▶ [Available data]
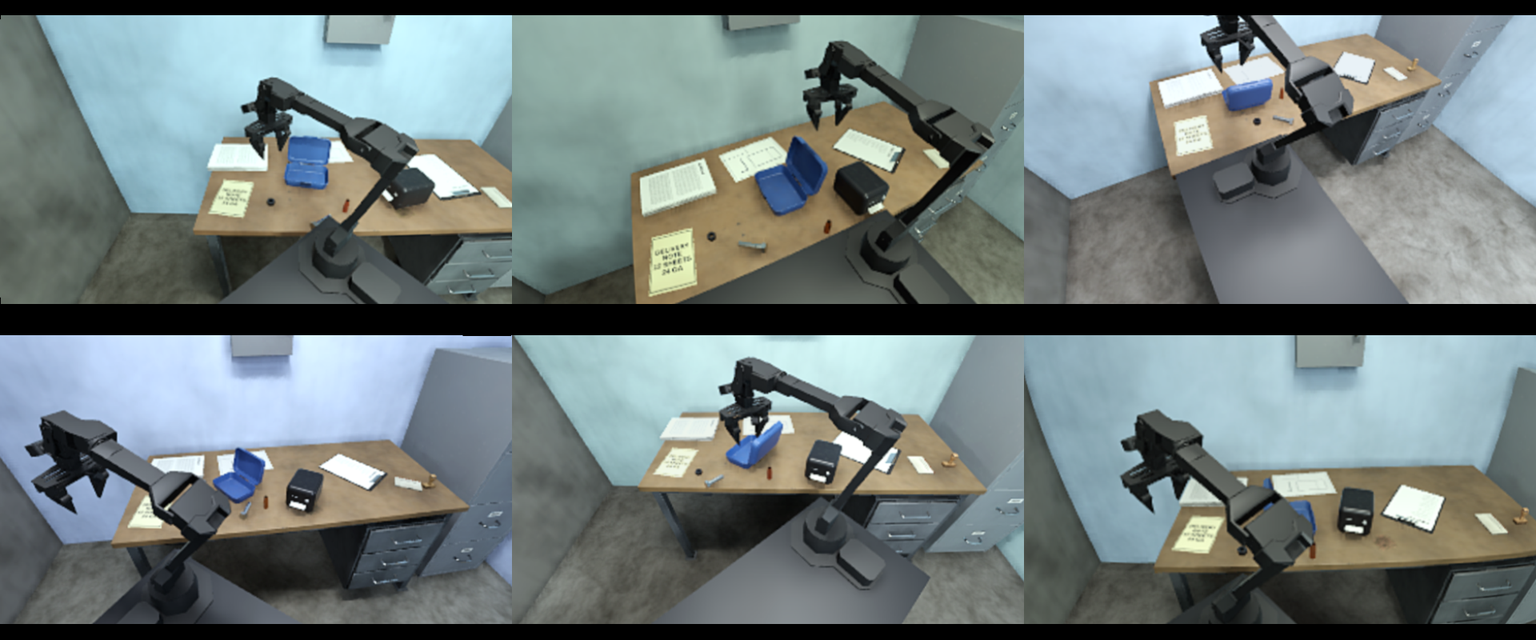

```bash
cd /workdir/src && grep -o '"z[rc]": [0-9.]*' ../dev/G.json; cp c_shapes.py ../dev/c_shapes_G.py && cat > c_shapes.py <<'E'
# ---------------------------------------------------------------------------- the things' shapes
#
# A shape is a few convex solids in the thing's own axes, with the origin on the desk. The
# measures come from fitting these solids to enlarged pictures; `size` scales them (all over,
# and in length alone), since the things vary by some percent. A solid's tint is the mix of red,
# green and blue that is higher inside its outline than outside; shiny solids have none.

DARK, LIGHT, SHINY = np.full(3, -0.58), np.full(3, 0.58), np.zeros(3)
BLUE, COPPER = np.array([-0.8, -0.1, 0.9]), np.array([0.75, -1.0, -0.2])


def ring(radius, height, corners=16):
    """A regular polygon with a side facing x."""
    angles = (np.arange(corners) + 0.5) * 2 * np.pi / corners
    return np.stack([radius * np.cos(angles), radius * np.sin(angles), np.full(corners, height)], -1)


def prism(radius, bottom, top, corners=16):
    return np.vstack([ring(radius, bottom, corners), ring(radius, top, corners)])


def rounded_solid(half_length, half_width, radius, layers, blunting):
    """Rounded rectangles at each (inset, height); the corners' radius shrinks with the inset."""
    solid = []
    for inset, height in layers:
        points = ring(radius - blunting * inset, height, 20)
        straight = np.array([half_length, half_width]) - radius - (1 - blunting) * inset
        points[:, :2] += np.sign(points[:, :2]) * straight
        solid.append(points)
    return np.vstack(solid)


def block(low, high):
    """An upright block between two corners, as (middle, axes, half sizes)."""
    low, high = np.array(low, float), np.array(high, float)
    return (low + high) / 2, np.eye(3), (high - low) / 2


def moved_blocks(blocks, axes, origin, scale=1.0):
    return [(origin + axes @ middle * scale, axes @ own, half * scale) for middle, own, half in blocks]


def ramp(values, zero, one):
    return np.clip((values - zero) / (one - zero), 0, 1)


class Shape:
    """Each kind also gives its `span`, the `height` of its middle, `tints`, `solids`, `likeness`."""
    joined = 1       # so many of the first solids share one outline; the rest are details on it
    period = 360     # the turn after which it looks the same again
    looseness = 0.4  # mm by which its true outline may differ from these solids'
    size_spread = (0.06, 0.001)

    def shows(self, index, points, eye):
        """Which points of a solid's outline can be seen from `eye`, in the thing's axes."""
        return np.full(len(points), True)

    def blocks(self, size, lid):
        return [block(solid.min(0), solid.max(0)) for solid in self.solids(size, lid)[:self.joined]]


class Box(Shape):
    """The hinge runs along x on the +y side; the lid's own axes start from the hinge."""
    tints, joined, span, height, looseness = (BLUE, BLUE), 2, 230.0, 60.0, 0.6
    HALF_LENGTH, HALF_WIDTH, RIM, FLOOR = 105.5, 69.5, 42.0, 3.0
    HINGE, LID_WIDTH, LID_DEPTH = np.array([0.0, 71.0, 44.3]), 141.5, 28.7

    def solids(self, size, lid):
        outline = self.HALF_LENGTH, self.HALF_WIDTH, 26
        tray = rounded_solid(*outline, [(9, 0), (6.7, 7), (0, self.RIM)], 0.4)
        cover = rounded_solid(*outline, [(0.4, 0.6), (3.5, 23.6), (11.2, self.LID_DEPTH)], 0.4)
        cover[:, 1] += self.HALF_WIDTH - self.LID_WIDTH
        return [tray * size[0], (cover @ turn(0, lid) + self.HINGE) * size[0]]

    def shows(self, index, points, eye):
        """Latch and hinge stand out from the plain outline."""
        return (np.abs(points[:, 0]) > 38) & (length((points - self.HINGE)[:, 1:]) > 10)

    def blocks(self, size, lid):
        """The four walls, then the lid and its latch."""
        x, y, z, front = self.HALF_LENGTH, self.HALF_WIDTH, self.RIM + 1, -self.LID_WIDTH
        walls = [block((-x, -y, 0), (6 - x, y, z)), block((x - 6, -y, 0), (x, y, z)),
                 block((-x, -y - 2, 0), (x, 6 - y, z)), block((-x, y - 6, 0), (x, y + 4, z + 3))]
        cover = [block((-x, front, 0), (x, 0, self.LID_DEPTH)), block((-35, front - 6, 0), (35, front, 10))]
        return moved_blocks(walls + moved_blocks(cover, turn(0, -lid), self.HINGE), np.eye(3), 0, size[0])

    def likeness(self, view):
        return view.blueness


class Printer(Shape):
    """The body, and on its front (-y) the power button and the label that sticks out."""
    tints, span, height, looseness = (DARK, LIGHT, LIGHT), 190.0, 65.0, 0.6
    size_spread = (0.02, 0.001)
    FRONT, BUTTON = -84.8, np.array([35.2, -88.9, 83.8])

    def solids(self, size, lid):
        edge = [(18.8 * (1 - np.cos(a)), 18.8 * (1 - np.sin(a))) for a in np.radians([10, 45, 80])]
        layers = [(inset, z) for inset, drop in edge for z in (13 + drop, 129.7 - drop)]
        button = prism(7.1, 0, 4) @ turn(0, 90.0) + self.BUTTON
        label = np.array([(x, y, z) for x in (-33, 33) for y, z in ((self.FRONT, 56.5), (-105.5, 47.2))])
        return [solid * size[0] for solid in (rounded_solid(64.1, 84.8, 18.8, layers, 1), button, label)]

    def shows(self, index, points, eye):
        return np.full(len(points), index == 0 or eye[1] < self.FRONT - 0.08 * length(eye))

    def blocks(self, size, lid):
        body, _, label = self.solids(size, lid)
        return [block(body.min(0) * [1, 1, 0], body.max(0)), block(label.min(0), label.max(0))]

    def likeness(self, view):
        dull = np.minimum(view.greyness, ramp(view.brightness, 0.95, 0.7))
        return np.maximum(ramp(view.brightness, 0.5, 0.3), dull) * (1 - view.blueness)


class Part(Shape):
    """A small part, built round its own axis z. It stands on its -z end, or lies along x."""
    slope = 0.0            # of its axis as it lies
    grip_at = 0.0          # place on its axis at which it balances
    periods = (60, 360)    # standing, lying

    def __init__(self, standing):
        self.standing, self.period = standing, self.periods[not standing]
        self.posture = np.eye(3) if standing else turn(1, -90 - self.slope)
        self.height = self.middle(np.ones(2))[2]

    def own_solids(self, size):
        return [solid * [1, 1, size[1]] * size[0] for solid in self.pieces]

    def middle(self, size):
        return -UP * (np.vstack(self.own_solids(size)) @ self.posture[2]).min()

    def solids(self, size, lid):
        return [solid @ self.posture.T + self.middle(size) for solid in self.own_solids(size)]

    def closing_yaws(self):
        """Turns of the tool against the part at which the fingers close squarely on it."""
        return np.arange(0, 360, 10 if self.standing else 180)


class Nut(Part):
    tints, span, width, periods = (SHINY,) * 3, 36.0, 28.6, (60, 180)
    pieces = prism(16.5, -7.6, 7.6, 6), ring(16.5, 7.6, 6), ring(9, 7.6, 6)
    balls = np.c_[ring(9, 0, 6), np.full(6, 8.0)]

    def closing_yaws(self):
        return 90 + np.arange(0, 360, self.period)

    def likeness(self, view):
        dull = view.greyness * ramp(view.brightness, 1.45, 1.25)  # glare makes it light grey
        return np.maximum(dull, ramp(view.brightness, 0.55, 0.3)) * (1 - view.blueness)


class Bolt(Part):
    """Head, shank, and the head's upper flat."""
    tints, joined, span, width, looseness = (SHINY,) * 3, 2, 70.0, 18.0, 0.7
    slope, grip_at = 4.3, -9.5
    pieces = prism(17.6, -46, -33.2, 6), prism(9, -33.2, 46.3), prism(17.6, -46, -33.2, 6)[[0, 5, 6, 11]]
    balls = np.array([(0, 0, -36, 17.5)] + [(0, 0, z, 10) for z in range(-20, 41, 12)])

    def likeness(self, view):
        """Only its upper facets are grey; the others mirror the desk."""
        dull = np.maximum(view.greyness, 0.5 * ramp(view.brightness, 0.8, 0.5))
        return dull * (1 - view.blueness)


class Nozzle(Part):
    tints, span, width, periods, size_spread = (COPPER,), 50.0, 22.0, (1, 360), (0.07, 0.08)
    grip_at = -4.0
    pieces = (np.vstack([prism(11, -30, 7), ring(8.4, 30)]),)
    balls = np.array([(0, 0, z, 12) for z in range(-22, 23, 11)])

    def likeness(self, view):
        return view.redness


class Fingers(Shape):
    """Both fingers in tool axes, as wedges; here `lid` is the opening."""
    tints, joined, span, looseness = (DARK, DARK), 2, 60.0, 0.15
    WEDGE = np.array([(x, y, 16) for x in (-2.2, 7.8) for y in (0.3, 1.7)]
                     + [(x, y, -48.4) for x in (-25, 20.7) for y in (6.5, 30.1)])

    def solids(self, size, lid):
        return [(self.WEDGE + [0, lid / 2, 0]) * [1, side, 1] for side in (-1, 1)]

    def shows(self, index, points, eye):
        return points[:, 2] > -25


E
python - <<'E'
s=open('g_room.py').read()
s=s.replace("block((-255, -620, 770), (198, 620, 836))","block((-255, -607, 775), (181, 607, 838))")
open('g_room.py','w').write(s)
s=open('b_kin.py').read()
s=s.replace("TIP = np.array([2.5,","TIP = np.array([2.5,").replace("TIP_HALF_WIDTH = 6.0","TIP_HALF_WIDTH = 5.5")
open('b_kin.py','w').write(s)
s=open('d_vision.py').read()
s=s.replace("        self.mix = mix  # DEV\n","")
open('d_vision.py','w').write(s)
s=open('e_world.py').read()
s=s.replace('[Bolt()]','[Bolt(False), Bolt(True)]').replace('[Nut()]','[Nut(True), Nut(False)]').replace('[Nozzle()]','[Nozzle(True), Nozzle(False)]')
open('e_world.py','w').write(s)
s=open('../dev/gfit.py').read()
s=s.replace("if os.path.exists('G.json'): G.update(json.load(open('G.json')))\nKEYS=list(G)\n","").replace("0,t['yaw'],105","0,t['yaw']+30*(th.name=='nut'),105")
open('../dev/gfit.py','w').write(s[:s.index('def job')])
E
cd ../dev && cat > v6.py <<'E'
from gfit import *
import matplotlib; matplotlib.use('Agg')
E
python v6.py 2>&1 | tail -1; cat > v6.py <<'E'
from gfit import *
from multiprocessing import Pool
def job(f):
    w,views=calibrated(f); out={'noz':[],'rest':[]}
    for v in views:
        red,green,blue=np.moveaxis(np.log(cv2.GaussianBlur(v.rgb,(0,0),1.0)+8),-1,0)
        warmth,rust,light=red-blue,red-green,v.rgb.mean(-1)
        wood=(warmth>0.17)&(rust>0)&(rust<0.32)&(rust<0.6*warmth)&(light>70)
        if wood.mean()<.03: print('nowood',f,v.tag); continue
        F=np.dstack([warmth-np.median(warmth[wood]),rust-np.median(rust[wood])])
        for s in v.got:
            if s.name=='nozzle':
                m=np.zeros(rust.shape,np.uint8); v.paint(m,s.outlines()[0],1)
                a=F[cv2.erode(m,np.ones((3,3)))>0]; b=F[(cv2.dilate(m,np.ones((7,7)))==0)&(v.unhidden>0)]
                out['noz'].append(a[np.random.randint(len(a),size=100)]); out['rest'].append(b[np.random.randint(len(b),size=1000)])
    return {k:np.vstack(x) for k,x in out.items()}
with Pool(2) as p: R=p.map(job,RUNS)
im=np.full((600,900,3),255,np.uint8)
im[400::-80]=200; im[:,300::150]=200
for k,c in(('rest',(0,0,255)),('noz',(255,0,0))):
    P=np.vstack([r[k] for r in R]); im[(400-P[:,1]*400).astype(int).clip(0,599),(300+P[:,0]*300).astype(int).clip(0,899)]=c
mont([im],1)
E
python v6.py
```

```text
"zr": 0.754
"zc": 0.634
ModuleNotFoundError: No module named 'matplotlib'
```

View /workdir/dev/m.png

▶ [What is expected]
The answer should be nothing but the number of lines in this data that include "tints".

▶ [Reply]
7